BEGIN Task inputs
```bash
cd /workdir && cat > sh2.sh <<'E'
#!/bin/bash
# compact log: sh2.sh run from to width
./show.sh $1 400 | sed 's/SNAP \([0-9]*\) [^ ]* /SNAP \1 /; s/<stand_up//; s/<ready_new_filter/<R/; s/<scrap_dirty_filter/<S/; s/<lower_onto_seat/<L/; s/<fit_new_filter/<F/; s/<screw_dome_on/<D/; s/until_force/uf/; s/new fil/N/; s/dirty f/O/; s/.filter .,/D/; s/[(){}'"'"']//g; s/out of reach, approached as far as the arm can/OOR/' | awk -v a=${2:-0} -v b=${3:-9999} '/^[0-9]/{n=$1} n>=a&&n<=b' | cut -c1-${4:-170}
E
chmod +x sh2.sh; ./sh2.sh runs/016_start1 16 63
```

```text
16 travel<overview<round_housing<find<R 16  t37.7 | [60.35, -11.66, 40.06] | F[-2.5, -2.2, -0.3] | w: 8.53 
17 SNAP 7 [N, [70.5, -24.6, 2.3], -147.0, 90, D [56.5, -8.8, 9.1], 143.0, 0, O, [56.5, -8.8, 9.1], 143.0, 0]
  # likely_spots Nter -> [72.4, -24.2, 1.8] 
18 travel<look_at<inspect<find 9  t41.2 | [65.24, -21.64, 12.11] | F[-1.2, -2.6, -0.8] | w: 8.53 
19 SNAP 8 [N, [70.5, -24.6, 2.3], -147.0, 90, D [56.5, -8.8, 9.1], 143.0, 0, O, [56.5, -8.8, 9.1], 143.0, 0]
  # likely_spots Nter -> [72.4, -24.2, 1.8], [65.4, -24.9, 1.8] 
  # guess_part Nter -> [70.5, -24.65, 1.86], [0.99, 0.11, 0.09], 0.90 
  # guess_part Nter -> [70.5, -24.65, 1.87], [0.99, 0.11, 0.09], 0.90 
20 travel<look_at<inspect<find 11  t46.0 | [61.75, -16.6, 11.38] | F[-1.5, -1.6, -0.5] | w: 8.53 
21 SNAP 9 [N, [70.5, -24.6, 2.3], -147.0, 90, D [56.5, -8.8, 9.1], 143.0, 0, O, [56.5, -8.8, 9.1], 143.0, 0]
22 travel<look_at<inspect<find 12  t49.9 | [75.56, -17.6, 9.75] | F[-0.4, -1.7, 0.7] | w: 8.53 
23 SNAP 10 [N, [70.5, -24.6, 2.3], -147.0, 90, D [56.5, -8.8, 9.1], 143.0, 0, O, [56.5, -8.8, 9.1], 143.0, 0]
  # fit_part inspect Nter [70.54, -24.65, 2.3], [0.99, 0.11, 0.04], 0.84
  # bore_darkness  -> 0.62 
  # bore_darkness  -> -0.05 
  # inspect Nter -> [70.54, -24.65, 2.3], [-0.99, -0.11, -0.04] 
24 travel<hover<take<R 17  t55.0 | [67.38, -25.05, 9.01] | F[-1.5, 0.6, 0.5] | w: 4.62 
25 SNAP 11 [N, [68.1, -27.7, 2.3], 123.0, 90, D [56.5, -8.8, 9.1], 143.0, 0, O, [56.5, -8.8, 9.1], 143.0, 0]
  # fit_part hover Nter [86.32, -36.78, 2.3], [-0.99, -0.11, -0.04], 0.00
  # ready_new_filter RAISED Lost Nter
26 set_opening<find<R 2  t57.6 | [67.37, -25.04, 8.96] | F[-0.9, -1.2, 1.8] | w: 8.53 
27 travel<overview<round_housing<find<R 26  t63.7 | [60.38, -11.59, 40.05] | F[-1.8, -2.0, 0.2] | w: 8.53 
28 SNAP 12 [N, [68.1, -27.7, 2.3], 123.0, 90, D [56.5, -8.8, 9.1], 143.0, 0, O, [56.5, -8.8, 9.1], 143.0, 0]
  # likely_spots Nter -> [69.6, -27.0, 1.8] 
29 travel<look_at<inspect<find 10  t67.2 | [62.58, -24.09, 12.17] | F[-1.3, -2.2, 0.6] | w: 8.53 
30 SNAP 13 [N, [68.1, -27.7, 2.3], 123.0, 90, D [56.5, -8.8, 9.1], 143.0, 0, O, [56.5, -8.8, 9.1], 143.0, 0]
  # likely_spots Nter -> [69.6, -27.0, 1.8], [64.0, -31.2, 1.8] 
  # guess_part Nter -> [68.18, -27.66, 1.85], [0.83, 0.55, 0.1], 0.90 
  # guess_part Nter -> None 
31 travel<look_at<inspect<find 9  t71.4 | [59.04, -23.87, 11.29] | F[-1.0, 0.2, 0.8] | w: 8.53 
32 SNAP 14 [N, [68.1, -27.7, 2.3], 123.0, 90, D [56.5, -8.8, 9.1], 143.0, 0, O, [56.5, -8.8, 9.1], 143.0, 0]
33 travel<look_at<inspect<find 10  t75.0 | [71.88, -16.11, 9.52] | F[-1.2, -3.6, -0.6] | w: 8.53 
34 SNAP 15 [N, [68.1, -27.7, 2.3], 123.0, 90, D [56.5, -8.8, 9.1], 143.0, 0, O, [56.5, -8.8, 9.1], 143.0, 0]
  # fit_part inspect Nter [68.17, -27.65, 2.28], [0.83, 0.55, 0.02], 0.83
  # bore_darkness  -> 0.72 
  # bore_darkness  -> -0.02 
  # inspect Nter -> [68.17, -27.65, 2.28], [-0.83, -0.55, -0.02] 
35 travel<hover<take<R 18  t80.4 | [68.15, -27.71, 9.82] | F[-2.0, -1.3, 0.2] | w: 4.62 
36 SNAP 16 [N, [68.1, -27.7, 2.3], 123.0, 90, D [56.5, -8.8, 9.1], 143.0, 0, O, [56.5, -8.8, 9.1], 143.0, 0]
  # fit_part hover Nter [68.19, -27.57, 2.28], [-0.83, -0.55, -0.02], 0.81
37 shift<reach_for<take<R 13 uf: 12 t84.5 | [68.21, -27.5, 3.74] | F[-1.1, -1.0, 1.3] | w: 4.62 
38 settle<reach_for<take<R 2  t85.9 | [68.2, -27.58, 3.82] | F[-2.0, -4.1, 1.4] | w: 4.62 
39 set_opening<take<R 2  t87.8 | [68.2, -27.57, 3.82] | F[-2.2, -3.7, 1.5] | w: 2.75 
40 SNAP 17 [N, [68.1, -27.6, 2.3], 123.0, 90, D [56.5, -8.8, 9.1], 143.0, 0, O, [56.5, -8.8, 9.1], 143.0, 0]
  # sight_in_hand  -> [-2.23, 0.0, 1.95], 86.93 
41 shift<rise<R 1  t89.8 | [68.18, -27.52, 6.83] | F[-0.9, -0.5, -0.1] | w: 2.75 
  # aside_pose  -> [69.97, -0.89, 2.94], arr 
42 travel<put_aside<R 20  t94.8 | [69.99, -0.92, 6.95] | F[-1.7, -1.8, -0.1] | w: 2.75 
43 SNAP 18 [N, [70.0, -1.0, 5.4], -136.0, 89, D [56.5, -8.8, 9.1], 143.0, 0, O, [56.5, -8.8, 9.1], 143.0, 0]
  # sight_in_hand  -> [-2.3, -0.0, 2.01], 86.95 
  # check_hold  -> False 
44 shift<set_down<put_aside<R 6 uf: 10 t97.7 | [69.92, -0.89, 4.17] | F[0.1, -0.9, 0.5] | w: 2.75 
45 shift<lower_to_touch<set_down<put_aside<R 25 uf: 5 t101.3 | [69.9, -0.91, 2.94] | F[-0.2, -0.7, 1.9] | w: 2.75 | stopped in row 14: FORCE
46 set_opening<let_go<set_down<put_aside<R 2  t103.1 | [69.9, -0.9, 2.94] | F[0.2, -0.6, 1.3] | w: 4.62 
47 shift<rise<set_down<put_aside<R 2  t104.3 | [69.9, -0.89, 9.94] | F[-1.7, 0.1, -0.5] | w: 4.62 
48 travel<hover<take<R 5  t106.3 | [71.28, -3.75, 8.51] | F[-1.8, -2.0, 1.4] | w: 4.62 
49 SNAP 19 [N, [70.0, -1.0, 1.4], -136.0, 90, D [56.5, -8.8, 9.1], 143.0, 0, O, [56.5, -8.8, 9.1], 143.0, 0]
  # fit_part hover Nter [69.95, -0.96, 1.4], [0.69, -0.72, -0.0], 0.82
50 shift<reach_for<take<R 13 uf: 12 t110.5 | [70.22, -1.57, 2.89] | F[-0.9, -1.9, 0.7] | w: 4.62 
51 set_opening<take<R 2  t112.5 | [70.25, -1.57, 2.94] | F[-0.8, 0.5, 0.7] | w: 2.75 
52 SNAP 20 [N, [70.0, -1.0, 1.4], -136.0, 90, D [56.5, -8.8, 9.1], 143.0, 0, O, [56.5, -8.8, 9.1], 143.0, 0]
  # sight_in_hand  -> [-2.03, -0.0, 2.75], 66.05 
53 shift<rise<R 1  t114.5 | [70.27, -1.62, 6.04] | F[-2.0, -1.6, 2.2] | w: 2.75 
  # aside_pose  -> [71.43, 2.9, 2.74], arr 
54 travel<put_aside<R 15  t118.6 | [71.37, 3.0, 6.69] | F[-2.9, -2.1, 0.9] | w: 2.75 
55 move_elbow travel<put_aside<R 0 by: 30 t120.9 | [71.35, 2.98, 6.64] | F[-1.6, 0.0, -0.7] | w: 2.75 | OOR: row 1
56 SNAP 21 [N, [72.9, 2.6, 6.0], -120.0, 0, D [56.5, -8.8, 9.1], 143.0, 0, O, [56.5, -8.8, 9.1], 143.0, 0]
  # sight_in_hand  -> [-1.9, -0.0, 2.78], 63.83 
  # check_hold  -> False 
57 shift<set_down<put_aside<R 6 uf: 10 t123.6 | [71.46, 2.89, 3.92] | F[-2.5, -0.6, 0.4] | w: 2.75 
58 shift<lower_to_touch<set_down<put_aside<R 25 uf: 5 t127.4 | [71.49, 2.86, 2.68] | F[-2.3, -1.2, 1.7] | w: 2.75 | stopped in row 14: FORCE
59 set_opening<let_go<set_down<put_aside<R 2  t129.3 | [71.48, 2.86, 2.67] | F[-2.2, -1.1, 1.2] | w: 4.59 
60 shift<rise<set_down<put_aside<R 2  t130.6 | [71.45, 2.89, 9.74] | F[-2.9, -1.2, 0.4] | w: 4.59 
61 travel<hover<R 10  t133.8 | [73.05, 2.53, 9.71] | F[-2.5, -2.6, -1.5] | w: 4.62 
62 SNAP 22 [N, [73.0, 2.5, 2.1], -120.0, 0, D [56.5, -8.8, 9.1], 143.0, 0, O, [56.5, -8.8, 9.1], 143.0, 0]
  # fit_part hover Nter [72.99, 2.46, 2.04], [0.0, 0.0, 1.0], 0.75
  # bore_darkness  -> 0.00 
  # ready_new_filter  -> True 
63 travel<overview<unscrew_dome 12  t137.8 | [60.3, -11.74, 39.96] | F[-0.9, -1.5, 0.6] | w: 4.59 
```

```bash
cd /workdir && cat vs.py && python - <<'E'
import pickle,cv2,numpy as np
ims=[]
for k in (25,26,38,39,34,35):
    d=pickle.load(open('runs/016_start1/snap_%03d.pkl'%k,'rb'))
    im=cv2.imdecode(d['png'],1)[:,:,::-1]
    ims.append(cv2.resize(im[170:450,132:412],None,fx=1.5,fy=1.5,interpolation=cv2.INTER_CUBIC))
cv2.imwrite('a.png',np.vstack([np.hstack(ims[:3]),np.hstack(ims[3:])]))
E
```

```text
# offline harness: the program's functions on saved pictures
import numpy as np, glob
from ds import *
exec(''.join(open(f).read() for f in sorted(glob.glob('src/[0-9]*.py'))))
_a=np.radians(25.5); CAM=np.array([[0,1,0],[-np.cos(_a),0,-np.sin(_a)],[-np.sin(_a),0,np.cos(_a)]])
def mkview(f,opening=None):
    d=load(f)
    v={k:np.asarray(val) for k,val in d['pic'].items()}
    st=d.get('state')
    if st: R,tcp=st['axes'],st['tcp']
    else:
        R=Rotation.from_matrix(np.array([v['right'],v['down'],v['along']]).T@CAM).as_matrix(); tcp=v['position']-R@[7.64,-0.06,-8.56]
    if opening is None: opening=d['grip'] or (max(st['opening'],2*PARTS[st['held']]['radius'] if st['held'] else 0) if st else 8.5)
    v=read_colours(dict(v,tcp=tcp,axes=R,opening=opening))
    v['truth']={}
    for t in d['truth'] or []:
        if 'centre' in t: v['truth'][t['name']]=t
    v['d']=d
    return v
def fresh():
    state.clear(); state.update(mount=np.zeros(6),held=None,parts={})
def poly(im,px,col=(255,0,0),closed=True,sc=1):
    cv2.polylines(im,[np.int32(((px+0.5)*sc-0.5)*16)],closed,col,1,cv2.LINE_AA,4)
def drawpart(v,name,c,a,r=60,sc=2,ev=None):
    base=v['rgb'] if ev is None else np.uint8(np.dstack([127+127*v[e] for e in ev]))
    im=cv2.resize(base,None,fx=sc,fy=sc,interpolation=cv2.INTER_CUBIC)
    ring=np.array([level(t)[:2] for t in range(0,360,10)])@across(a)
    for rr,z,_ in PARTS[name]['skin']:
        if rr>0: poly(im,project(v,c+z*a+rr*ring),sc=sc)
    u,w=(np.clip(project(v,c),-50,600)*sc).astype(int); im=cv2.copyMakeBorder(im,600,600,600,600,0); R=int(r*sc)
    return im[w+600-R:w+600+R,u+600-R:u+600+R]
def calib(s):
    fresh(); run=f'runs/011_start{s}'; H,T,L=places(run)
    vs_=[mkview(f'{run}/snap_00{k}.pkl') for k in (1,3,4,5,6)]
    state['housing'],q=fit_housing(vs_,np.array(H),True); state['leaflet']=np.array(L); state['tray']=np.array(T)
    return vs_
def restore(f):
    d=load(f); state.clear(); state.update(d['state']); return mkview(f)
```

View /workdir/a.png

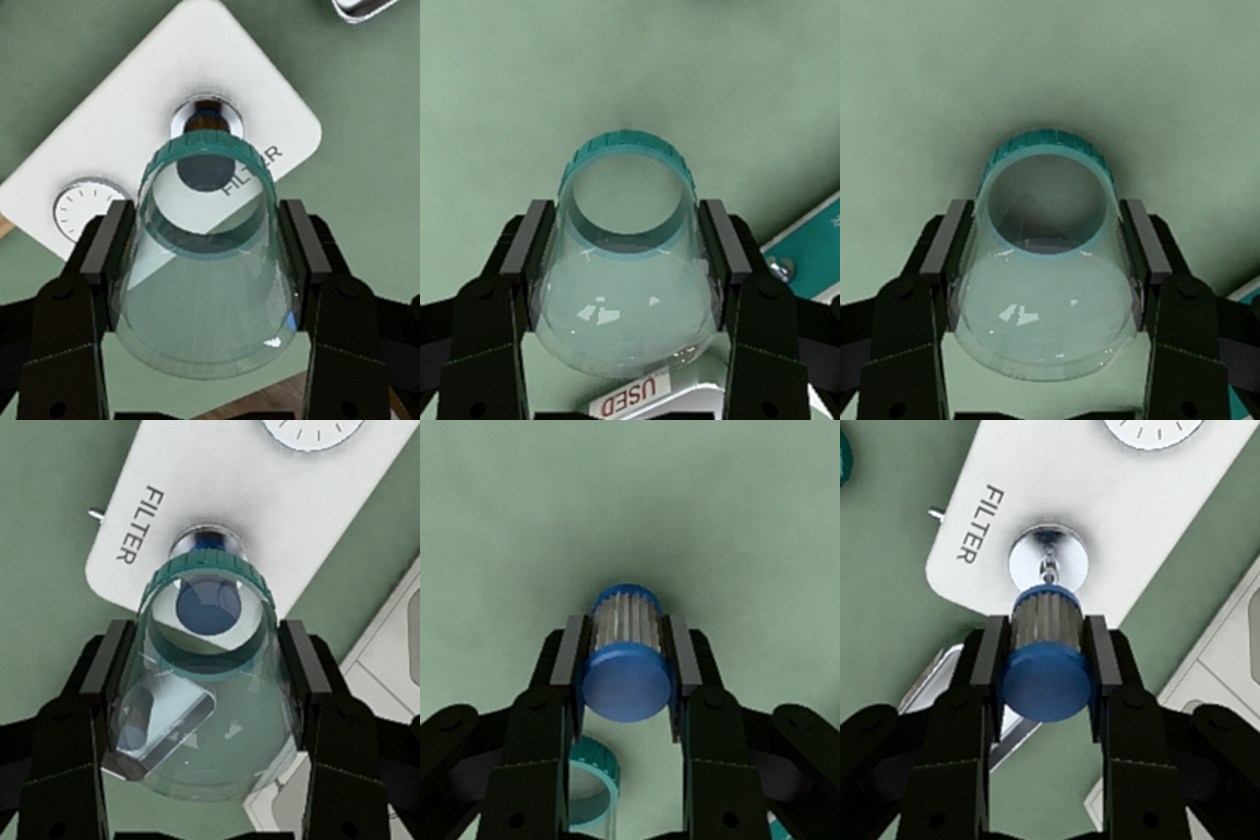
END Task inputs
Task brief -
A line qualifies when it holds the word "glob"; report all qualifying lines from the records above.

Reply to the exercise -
import numpy as np, glob
exec(''.join(open(f).read() for f in sorted(glob.glob('src/[0-9]*.py'))))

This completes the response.